Reconstruire le lien intime entre « faire » et « penser »

Êtes-vous un manuel ? La séparation radicale, issue de la révolution industrielle, entre « cols bleus » en bas, ceux qui font, travaillent la matière et exécutent, et « cols blancs » en haut, ceux qui pensent, décident et ordonnent, devient toujours plus artificielle même si elles fondent toujours pour une large part notre système de diplômes.

Certains qui se pensent « cols blancs », devraient toutefois aujourd’hui y regarder à deux fois. La pensée qui ne fait que reproduire et le tableur sur écran ne mettent certes pas du côté du travail manuel, mais de là à dire qu’ils mettent du côté de ceux qui pensent, décident et ordonnent… Une certitude par contre, ce nouvel exécutant « col blanc » est séparé du monde réel par un écran qui est son nouveau monde.

En fait, la distinction fondée sur la séparation entre « faire » et « penser » ne paraît même plus une grille de lecture pratique à défaut d’être justifiée, qui permet d’aborder l’évolution future des compétences et des métiers à l’âge du monde numérisé. C’est ce que rappelle et développe Matthew Crawford dans son livre intitulé en français, Éloge du Carburateur.

Dans la vidéo suivante, on voit Manu Prakash, chercheur à Stanford, qui présente sa centrifugeuse en papier, inspirée par le mouvement d’une toupie.

À mes yeux, c’est époustouflant. Mais la capacité d’un chercheur comme Manu Prakash à créer des objets à partir de pratiquement rien n’est pas fondée sur son seul génie. Il est bien sûr fascinant parce qu’il produit de l’information utilisable, transférable et multipliable, pour transformer le réel n’importe où avec un minimum de ressources. Quelle créativité dans cette action sur le réel ! Mais c’est certainement d’abord un état d’esprit, une émulation dans un environnement favorable, positif et stimulant.

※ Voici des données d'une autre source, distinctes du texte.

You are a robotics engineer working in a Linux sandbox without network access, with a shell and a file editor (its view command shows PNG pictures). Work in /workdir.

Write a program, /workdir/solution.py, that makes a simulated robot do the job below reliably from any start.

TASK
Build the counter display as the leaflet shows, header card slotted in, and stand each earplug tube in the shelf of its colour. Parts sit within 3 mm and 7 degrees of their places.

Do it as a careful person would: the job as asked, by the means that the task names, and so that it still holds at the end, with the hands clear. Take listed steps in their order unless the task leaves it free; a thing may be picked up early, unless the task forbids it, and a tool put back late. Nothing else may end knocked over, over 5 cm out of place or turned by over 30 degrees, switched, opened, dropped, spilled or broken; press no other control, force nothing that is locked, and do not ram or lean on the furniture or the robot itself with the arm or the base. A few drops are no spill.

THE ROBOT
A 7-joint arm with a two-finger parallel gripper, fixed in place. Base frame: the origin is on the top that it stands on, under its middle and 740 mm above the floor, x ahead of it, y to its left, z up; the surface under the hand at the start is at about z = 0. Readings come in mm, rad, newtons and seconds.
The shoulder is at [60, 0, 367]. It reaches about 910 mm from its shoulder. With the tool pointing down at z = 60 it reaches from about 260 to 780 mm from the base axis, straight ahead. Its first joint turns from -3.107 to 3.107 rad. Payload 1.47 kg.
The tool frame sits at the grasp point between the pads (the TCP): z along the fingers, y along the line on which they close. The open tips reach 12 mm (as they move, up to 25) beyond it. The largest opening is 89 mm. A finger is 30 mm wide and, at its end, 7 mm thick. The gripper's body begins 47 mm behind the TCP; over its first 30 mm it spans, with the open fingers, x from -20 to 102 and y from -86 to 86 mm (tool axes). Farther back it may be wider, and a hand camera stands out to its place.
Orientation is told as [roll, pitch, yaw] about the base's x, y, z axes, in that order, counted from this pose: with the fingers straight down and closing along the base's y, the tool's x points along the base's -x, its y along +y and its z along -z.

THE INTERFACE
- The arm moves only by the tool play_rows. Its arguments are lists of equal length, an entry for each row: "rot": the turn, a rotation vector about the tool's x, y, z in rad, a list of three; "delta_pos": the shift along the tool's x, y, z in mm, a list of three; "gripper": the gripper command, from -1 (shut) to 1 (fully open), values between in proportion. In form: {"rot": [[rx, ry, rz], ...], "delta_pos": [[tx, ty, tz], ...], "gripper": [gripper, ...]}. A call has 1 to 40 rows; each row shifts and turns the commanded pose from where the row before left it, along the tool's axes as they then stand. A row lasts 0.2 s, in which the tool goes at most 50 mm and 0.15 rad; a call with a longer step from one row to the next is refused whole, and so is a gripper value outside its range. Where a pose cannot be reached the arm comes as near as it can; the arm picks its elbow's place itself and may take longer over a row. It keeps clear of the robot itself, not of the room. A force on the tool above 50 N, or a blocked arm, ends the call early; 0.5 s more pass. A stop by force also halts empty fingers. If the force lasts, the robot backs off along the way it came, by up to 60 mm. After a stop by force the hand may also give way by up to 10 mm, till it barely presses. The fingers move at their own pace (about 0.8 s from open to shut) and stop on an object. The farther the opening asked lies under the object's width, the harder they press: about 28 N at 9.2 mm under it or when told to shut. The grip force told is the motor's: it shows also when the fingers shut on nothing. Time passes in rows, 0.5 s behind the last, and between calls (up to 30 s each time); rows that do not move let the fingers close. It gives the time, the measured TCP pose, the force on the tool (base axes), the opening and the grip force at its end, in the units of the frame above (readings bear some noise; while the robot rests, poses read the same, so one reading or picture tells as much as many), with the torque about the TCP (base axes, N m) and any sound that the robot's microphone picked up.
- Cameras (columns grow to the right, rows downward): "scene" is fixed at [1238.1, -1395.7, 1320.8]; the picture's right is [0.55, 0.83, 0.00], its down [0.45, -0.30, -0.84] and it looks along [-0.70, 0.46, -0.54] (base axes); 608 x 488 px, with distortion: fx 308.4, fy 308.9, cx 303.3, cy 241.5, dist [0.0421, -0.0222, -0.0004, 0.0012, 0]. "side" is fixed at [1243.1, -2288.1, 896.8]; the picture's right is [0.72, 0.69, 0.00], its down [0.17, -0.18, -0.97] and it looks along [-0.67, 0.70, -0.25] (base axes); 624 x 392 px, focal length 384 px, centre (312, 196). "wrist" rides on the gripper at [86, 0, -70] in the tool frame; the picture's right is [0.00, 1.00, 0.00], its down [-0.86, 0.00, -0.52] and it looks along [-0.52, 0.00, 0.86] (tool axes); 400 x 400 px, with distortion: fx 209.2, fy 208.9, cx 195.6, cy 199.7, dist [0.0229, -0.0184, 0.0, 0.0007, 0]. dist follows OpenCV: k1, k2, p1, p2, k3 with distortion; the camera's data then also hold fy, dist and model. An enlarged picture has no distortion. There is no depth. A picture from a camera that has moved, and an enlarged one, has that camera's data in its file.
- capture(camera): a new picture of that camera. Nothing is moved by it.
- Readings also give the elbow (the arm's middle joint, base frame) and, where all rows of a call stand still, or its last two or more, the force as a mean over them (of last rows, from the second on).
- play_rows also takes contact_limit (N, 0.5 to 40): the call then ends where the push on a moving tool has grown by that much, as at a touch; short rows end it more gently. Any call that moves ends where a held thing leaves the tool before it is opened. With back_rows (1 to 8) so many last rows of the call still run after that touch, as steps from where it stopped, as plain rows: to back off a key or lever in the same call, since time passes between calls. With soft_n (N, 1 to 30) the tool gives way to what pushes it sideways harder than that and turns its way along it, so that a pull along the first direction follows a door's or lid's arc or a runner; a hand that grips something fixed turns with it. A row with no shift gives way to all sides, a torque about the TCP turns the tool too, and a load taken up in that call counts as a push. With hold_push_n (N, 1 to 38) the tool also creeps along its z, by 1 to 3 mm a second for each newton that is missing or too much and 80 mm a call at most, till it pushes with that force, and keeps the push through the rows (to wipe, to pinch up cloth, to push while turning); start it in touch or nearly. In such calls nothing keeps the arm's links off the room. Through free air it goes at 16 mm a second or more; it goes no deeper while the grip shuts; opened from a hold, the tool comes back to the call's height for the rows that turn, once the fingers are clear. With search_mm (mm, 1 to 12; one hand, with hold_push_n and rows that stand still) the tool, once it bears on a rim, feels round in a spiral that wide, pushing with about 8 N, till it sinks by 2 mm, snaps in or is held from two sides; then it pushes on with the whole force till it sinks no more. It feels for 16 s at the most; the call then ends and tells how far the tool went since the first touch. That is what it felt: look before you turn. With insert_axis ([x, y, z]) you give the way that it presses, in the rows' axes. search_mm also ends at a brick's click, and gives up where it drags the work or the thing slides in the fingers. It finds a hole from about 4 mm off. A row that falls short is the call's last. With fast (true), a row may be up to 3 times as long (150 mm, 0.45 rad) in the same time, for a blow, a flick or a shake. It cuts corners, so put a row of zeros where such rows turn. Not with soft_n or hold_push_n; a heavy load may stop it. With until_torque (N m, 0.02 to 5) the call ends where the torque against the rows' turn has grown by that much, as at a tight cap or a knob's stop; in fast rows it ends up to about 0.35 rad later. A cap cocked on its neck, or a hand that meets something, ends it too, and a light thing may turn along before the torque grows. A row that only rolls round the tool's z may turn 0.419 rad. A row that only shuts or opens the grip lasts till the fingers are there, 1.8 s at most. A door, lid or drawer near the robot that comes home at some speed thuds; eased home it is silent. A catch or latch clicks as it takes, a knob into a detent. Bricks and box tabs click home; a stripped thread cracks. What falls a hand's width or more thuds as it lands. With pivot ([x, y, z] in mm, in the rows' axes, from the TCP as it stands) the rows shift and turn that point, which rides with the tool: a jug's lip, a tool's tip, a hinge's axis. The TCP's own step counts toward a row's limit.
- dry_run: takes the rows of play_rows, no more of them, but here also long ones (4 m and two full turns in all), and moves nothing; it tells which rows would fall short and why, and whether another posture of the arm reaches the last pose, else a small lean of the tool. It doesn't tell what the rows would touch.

Serait-ce une façon de définir des écoles de demain ? La créativité s’appuie chez lui sur une formation en sciences expérimentales de très haut niveau. Comme professeur de physique, j’en suis profondément heureux. Et puis, analyser sa centrifugeuse en papier en revenant à la physique de base m’est un bonheur. Accumuler l’énergie liée à l’action répétée, au travail périodique des mains sans la perdre dans les frottements, c’est bien joué. Simple et de bon goût. Pour un physicien, c’est du petit lait.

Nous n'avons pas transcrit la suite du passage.